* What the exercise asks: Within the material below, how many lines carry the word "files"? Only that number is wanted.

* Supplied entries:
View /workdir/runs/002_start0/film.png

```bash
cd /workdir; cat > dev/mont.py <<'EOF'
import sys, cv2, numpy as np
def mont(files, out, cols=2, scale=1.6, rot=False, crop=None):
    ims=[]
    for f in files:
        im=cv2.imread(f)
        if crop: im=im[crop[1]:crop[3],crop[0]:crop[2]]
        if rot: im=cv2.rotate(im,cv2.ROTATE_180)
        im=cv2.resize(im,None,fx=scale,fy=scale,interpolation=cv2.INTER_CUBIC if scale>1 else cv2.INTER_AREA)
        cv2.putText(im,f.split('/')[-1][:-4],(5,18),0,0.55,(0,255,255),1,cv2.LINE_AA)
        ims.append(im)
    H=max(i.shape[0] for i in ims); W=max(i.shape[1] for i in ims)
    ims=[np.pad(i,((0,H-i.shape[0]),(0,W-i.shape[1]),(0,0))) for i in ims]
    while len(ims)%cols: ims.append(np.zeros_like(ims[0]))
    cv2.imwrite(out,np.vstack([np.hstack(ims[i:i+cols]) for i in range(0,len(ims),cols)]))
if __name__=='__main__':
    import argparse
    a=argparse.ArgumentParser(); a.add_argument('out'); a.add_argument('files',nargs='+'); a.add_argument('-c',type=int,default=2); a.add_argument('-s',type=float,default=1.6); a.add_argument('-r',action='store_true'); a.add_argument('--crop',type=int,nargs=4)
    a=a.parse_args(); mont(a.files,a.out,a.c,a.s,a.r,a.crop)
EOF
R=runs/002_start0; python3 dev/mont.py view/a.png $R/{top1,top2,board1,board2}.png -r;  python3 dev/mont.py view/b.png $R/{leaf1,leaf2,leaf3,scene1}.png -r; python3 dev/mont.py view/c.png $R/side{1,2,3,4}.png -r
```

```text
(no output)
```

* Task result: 4